Ocak'ta faiz %14 enflasyon %36 idi. Şubat'ta faiz indirilir mi bilinmez ama artırılmayacağı kesin, çünkü bu olasılık bu dönemde rafa kaldırılmış durumda. Faizin %14 olarak sabit tutulduğunu varsayarsak enflasyon %45'i aştığında TL'nin kaybı da günbegün artıyor. Önce kur etkisi, ardından da enflasyon etkisiyle TL'de tercih edilme şansı zayıfladığı için aradaki farkı veren mevduat planları hazırlandı. Bu uygulamalara rağbet olsa dahi döviz mevduatlarının ağırlığında azalma olmaması kötü. Toplam mevduatlar içinde dövizin payı %60'ın üzerinde.

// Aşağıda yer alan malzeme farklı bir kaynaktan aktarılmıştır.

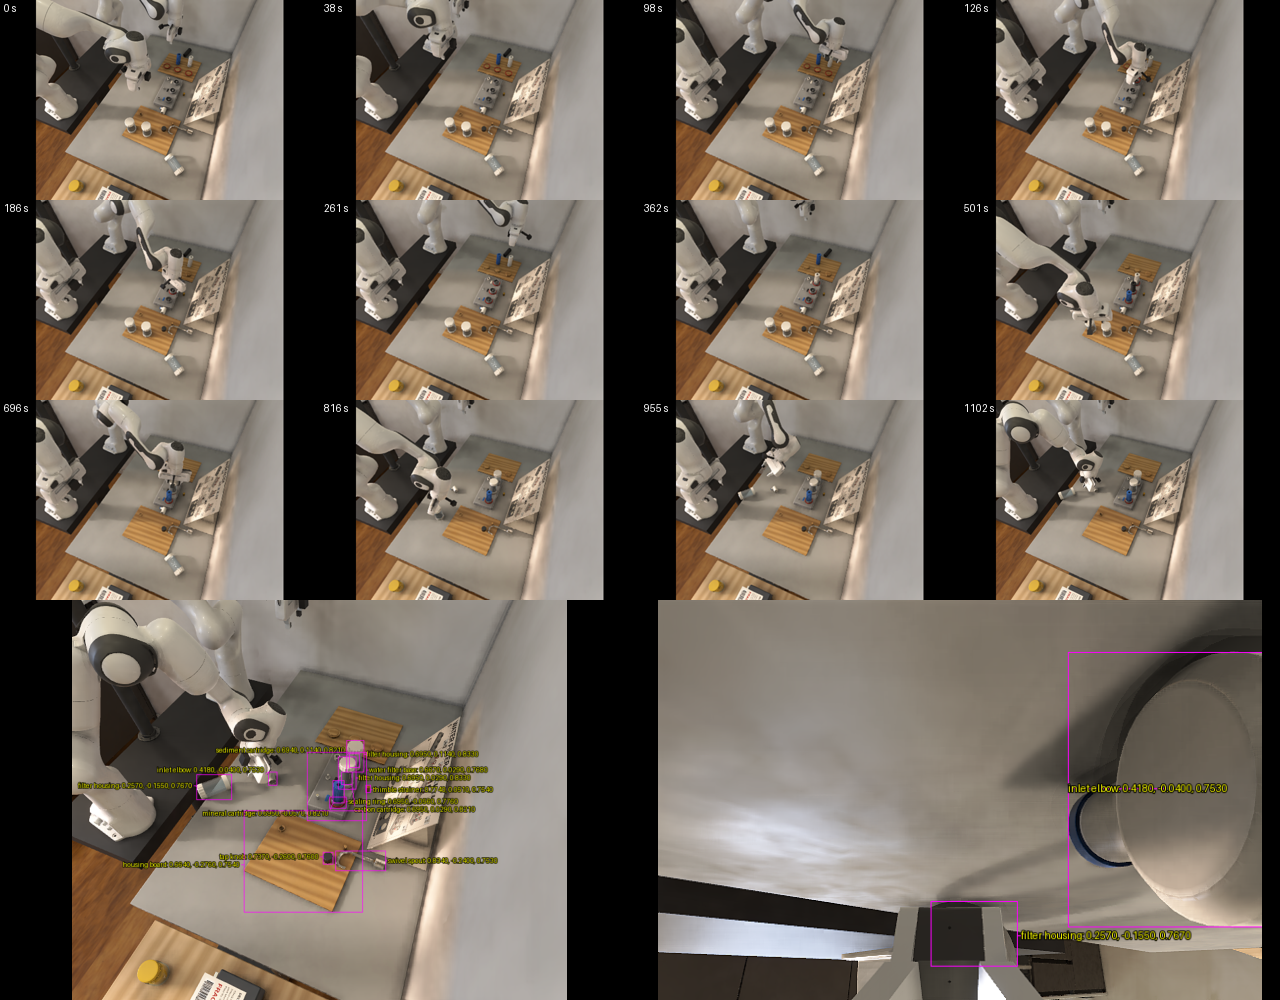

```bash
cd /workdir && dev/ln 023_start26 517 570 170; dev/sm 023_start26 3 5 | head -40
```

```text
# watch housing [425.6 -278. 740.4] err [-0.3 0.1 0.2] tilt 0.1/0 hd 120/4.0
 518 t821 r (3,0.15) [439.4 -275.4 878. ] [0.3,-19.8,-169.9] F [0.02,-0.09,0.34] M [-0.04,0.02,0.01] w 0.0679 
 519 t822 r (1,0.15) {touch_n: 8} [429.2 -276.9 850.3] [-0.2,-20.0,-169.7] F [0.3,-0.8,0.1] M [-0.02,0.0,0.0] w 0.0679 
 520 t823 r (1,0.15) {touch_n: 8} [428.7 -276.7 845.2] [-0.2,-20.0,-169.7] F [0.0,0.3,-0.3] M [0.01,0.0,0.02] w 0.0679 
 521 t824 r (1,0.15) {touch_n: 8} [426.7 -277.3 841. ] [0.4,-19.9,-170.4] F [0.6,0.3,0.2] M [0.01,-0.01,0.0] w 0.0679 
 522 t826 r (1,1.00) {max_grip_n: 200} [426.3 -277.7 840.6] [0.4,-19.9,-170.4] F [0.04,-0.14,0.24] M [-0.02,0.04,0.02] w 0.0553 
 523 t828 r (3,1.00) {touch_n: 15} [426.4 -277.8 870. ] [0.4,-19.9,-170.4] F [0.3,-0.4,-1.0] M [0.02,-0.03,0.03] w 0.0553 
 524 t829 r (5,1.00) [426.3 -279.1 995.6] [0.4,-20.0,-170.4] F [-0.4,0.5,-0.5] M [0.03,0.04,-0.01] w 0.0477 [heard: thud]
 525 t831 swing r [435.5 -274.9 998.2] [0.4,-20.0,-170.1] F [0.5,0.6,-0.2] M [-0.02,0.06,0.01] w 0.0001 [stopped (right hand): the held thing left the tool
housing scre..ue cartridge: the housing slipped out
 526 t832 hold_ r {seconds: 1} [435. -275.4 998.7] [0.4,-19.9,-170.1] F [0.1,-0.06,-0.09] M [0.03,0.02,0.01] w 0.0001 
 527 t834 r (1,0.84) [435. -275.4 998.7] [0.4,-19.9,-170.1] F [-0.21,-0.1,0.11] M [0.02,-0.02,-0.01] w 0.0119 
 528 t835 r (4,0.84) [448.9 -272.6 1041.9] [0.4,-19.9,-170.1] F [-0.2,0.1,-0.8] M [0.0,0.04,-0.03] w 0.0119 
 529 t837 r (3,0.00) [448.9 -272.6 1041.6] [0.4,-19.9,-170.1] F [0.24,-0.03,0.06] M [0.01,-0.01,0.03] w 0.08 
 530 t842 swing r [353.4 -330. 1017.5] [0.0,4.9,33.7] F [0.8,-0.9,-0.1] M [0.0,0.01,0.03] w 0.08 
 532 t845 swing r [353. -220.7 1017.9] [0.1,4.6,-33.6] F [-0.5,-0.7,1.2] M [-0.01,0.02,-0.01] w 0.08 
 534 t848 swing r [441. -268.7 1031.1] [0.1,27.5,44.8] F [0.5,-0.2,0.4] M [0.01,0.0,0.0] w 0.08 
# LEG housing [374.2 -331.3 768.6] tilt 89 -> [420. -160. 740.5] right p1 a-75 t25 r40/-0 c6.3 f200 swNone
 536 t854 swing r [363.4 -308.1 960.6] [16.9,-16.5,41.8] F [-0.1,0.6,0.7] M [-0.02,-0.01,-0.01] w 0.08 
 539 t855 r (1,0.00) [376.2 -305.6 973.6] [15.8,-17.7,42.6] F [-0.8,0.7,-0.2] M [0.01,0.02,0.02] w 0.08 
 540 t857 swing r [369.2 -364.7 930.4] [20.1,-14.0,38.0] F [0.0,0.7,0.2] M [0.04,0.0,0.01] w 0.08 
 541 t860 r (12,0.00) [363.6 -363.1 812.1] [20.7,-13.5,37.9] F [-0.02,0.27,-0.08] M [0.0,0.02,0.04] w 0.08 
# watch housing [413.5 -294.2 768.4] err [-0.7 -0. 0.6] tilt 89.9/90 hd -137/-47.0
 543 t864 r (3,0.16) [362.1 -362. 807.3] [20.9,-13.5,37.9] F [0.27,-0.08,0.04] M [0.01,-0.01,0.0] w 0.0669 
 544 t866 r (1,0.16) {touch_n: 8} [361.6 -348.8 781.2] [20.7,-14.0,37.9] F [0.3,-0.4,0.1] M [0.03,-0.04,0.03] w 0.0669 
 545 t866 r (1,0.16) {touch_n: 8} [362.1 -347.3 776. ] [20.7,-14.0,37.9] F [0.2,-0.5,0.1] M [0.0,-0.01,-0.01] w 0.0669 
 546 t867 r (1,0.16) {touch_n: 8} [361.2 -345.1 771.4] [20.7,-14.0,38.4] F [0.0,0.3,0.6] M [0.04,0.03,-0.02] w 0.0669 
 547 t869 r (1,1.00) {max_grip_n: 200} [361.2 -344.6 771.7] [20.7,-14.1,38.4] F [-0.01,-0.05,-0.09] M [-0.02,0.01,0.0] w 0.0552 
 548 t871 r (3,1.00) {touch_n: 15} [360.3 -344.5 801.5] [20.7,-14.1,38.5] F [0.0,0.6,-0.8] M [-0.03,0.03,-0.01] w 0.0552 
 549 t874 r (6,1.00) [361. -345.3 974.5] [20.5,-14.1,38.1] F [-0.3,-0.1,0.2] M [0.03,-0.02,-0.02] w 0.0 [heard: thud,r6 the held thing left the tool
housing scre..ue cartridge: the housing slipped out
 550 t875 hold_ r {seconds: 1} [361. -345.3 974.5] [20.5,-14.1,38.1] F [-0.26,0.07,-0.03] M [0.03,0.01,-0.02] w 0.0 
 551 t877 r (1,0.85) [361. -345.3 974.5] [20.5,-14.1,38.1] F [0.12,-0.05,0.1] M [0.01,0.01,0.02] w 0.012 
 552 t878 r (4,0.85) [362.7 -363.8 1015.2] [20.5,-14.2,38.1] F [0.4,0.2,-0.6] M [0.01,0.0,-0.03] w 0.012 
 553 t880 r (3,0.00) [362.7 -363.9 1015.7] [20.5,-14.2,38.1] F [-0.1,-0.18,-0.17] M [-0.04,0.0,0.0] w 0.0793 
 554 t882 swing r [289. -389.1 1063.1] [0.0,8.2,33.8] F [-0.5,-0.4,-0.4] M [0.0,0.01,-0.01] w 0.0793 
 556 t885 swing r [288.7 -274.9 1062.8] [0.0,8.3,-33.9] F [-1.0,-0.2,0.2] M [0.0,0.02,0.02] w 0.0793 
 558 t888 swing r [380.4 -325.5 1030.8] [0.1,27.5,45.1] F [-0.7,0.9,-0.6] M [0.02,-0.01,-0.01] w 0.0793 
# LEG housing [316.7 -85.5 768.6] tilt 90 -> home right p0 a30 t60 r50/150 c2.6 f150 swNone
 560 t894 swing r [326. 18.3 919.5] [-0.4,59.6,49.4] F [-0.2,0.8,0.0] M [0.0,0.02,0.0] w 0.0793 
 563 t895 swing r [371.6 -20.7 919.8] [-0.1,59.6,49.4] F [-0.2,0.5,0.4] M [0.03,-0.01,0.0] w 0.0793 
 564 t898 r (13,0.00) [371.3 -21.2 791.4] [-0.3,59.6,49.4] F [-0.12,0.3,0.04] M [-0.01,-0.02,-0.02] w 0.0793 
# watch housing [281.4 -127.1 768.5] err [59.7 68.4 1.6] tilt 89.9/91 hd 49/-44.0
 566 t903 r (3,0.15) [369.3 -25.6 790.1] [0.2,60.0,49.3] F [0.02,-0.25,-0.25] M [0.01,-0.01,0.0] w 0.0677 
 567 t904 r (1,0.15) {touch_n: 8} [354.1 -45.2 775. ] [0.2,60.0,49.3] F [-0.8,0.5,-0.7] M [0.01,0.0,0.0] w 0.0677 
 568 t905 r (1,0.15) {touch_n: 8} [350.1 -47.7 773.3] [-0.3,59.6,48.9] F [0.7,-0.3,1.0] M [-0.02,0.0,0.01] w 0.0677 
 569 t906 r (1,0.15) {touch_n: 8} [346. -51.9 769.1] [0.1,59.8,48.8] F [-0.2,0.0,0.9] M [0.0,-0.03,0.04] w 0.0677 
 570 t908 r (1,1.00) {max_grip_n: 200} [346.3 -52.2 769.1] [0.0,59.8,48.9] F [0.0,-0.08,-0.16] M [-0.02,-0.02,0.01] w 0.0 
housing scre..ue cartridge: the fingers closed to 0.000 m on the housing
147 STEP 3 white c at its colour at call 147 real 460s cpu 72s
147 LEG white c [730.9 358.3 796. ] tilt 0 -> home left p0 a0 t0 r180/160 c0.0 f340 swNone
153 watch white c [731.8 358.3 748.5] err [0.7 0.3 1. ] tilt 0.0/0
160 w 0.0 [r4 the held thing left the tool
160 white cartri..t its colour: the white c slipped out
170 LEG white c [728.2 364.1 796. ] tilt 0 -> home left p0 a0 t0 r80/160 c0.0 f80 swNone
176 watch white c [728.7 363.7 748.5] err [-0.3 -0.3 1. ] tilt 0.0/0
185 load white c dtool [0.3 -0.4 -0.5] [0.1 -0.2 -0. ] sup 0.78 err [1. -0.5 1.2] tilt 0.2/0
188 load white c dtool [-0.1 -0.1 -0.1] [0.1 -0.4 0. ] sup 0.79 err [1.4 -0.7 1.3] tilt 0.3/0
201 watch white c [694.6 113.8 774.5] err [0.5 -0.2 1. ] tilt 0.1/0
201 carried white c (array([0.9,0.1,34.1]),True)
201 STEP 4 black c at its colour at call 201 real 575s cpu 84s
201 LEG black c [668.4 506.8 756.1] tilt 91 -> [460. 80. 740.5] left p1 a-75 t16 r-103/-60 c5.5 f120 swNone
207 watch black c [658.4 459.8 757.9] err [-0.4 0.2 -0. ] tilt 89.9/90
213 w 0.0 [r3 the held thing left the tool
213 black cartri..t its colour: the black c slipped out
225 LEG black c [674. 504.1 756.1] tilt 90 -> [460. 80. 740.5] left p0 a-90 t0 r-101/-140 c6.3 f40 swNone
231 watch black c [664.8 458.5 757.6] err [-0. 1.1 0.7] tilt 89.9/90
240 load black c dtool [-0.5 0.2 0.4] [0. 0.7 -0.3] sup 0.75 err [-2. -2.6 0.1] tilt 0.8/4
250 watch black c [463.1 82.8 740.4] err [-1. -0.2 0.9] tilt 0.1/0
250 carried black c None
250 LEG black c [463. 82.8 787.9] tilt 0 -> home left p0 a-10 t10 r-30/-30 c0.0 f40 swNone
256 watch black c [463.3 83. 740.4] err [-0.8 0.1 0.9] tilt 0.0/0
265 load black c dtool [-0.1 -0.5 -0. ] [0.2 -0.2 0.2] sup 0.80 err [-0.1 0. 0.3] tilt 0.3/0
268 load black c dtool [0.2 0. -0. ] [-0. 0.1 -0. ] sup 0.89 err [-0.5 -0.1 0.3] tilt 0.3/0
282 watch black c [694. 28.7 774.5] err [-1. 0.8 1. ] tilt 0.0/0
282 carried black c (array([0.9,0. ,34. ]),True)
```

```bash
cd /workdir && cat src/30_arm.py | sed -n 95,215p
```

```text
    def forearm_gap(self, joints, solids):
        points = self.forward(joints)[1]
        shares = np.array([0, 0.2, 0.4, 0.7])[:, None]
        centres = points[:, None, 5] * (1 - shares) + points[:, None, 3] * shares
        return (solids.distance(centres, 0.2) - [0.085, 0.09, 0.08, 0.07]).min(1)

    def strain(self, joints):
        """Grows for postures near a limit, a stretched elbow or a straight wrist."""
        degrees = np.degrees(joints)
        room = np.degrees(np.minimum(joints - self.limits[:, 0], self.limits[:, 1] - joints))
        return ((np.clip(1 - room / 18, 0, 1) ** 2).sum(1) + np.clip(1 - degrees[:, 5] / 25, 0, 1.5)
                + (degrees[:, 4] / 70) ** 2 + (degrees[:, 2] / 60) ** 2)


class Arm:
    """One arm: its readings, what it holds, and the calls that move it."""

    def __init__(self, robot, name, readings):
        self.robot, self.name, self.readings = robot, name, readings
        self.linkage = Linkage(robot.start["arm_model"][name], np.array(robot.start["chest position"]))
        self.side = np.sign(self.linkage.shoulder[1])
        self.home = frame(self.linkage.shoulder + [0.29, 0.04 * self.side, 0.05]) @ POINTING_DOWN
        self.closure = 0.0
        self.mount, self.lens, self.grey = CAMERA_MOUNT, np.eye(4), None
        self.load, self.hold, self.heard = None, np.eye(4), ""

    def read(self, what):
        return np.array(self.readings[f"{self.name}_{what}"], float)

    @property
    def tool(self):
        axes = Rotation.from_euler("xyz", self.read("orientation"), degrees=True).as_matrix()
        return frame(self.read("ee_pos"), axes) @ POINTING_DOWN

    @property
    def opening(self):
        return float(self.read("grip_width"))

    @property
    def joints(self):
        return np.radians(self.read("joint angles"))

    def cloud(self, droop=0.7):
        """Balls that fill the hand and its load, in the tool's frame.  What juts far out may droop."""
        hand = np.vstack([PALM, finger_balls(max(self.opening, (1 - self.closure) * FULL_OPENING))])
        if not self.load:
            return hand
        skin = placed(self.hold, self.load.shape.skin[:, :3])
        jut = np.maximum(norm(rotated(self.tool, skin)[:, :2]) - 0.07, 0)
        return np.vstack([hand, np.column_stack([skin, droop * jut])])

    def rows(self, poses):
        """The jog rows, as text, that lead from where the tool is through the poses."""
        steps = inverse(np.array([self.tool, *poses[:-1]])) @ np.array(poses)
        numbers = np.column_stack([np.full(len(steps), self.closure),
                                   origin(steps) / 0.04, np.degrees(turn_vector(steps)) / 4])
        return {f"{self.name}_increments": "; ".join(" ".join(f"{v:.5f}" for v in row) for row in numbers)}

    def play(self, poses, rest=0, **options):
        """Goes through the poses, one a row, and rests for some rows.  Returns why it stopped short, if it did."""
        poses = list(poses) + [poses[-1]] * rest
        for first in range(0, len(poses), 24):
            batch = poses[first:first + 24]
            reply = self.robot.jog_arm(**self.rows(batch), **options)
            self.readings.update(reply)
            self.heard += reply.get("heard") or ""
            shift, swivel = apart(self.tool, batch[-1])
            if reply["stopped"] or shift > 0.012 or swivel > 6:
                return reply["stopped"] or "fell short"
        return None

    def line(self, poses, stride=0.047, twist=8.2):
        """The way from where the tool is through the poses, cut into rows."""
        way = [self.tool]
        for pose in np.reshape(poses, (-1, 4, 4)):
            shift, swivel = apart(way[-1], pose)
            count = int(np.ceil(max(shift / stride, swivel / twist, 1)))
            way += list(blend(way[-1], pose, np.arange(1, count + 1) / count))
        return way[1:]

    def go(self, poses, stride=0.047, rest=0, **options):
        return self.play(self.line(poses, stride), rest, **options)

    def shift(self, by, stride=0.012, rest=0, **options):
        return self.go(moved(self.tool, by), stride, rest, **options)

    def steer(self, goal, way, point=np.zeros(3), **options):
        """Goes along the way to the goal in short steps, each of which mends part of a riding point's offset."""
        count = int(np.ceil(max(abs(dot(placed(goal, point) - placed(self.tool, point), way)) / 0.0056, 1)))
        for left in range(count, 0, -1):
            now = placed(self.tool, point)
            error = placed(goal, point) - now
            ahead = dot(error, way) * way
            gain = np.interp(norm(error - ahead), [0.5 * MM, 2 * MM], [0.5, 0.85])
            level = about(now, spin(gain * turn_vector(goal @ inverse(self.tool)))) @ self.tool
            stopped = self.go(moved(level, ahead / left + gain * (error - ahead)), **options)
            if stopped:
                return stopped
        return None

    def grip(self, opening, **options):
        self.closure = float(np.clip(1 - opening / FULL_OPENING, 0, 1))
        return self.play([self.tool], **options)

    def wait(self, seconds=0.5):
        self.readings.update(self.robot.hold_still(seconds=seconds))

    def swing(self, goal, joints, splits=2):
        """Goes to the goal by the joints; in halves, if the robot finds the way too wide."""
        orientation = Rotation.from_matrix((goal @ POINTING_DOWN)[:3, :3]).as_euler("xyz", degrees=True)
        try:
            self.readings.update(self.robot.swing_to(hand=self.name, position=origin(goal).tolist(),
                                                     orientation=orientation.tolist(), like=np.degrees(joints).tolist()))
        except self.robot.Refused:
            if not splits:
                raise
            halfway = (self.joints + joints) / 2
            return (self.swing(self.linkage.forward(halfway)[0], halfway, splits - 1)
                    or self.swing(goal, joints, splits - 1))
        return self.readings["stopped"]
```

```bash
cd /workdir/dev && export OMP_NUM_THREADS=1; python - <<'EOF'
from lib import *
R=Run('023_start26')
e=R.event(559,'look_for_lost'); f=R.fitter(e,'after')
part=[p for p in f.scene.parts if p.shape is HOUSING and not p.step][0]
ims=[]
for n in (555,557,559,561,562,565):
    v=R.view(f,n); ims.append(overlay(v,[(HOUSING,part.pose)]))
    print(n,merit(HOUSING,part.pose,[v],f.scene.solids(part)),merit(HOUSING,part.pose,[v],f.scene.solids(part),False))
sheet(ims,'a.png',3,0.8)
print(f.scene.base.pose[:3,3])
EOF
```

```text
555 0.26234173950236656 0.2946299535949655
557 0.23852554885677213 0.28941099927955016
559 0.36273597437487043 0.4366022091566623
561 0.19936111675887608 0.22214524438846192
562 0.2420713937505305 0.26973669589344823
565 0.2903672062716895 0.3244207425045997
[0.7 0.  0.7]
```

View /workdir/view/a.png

Dolar kurunda Aralık müdahalesinde de şimdiki hareketlerde de 14 seviyesi istenmiyor. Bununla beraber 10'a yakın seviyelerin de rekabetçi olacağı düşünülüyor. Fakat bu seviyelerin kısa sürede hızla aşılması ve şimdi de o kısa süreli hareketin uzun süreli enflasyonunu yaşarken ihracatçılar için artık bu seviyeler rekabetçi olmamakla beraber zarar edilen seviyeler haline geldi. Ekonomi kanadı Mart sonunu bekliyor, değerlendirme yapacak ona göre yılın devamı için karar alacak. Piyasalar da bu nedenle şimdilik beklemede, fakat göstergelerde zayıflama olması belirsizliğin de yüksek olduğunun işareti.